Increasing numbers of students were admitted, particularly when the First World War took many male medical students overseas. Past students of the School did valiant work for the war effort at this time, voluntarily staffing all-female medical units across Europe, and female medical students who were refugees from European universities also joined the School temporarily.

The School remained women-only until 1948, when all medical schools became co-educational under the newly inaugurated National Health Service (NHS). This necessitated another change of name for the School, to the Royal Free Hospital School of Medicine.

By the 1950s, the School was pre-eminent in medical research, known particularly for its Medical Unit, renal unit and haemophilia centre.

When the Royal Free Hospital moved to Hampstead in 1974, the school followed, finally moving all its activities from Hunter Street by 1983.

After World War Two the School was threatened by three successive government reports (in 1946, 1968 and 1980), either with closure or with merger with another school. Each time the School rejected the proposals. In 1998 however, the School finally merged with University College London to form a new school, the Royal Free and University College Medical School. In October 2008 it was officially renamed UCL Medical School.


Scope and content/abstract:

Records of the London School of Medicine for Women and related collections including the official corporate records of the London School of Medicine for Women (later the Royal Free Hospital School of Medicine), from its foundation in 1874 to its merger with University College London In 1998.

It also contains a number of smaller collections relating to individuals associated with the London School of Medicine for Women, women's entry into the medical profession in Britain, and early women's medical training in India. These are:
Louisa Aldrich-Blake
Elizabeth Garrett Anderson
Sophia Jex-Blake
Countess of Dufferin Fund

Administrative records are open for public inspection. Student files have a general closure period of 100 years from date of birth.

Access & Use

Language/scripts of material:

System of arrangement:

H72/CDF Countess Dufferin Fund
H72/EGA Elizabeth Garrett Anderson Collection
H72/LAB Louisa Aldrich-Blake Collection
H72/SJB Sophia Jex-Blake Collection
H72/London School of Medicine for Women

Conditions governing access:

These records are available for public inspection, although records containing personal information are subject to access restrictions under the UK Data Protection Act, 1998.

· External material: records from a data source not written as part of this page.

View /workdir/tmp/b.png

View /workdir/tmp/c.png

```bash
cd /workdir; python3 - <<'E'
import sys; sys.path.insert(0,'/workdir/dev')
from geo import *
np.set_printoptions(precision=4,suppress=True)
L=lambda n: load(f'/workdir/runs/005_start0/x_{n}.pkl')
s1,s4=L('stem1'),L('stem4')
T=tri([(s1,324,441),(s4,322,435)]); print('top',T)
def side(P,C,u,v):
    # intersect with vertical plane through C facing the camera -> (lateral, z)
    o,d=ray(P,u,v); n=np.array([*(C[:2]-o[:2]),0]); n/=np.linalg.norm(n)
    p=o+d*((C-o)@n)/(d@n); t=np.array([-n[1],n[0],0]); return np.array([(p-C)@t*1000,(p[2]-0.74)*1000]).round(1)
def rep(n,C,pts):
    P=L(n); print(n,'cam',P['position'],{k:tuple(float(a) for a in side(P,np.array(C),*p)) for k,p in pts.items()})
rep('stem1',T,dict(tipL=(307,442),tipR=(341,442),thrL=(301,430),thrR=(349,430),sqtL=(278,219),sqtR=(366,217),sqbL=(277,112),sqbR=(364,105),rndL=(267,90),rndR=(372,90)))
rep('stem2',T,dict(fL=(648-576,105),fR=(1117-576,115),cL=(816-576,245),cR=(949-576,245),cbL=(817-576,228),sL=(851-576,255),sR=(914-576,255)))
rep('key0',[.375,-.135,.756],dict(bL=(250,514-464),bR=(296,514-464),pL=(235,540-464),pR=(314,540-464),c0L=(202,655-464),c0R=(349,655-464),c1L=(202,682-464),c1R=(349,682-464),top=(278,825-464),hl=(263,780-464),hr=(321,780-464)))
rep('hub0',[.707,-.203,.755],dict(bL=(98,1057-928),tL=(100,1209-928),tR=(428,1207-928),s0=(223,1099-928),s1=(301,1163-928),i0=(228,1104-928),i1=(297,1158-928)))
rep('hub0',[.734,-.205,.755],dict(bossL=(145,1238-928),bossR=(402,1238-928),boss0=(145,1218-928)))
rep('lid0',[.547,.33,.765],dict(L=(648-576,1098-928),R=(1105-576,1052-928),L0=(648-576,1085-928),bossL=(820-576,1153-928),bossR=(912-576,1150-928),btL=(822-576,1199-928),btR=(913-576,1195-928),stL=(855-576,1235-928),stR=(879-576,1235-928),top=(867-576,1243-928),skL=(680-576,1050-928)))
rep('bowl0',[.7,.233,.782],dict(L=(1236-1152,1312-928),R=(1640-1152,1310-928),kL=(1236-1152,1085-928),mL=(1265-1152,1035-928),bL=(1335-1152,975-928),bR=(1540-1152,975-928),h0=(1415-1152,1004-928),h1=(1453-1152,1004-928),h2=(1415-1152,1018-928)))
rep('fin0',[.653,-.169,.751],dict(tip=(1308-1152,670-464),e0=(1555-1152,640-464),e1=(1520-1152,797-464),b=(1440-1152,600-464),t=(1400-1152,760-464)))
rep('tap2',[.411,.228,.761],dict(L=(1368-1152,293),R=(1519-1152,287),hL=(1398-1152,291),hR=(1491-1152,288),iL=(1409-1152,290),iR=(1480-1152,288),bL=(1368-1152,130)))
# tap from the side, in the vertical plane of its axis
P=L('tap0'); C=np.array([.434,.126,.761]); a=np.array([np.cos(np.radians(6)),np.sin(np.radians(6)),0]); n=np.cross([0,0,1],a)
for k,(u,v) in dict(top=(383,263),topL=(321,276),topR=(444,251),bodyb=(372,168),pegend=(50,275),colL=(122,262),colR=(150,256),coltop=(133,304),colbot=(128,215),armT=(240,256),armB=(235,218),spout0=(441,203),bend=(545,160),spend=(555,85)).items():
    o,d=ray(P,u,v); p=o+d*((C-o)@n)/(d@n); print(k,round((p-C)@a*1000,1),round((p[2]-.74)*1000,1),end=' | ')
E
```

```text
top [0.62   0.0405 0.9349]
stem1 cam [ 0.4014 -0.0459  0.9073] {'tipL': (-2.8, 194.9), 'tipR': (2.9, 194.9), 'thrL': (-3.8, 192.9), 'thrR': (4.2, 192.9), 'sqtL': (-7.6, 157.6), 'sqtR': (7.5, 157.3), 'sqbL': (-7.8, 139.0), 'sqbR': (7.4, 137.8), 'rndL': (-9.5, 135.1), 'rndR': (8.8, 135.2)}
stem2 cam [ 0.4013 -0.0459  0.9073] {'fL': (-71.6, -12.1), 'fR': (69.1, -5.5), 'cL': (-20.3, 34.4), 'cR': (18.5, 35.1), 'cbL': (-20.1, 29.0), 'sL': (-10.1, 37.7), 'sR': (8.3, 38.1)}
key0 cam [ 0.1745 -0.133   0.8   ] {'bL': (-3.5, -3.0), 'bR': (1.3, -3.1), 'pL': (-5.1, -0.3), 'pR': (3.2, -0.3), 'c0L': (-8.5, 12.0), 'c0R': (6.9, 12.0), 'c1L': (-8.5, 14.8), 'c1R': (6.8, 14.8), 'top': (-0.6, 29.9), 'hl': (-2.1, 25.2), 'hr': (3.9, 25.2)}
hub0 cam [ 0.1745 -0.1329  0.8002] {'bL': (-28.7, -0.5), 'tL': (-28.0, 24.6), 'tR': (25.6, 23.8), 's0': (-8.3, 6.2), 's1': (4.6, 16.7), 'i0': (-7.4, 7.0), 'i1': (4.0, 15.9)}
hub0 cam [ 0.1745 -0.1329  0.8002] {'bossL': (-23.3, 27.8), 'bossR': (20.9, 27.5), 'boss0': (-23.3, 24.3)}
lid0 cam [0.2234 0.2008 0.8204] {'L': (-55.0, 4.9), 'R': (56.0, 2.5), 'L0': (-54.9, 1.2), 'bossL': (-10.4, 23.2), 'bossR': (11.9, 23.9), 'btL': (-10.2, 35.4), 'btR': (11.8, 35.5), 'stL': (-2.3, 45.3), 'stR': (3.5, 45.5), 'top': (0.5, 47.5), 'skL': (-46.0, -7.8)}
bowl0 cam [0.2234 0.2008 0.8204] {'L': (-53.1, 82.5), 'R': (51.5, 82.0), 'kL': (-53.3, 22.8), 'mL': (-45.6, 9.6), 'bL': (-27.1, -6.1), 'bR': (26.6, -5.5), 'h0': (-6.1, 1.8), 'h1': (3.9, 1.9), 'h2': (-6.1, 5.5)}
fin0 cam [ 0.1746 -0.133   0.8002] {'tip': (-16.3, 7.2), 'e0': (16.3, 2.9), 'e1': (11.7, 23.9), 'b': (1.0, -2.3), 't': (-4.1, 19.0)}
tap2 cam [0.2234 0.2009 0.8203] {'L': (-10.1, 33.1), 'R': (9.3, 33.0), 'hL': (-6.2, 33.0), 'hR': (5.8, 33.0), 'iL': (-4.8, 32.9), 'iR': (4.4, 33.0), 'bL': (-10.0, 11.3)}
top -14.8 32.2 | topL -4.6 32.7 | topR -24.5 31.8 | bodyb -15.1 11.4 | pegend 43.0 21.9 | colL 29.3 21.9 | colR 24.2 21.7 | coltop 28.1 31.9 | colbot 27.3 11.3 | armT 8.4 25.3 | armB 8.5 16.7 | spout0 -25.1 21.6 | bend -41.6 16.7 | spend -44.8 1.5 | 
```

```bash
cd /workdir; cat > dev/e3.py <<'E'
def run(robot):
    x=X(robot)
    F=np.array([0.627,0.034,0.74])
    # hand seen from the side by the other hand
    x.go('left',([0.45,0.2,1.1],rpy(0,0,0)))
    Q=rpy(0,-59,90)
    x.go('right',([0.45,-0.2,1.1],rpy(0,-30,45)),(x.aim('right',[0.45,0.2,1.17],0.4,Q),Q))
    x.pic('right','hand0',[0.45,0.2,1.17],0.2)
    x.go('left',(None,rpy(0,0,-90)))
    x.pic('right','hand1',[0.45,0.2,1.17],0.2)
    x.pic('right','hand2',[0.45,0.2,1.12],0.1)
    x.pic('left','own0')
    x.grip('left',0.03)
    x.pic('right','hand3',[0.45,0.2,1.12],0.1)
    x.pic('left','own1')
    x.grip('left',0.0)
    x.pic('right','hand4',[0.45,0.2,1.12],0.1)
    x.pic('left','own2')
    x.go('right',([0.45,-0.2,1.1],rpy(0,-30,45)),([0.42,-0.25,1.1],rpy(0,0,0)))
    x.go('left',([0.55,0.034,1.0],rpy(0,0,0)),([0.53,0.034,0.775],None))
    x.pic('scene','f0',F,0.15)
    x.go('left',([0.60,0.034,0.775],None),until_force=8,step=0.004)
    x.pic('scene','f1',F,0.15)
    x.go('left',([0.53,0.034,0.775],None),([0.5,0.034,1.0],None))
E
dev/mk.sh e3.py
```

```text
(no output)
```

Conditions governing reproduction:

Copyright is held by the depositor.

Finding aids:

Please see online catalogues at:

Archival Information

Archival history:

The records of the school and its related collections were transferred from the Royal Free Hospital Archives Centre to London Metropolitan Archives in 2013.

Immediate source of acquisition:

Deposited in December 2013.

Allied Materials

Related material:

Papers relating to the merger of the school with University College London can be found under reference LMA/4068.

Publication note:

Description Notes

Archivist's note:

Rules or conventions:
Compiled in compliance with General International Standard Archival Description, ISAD(G), second edition, 2000; National Council on Archives Rules for the Construction of Personal, Place and Corporate Names, 1997.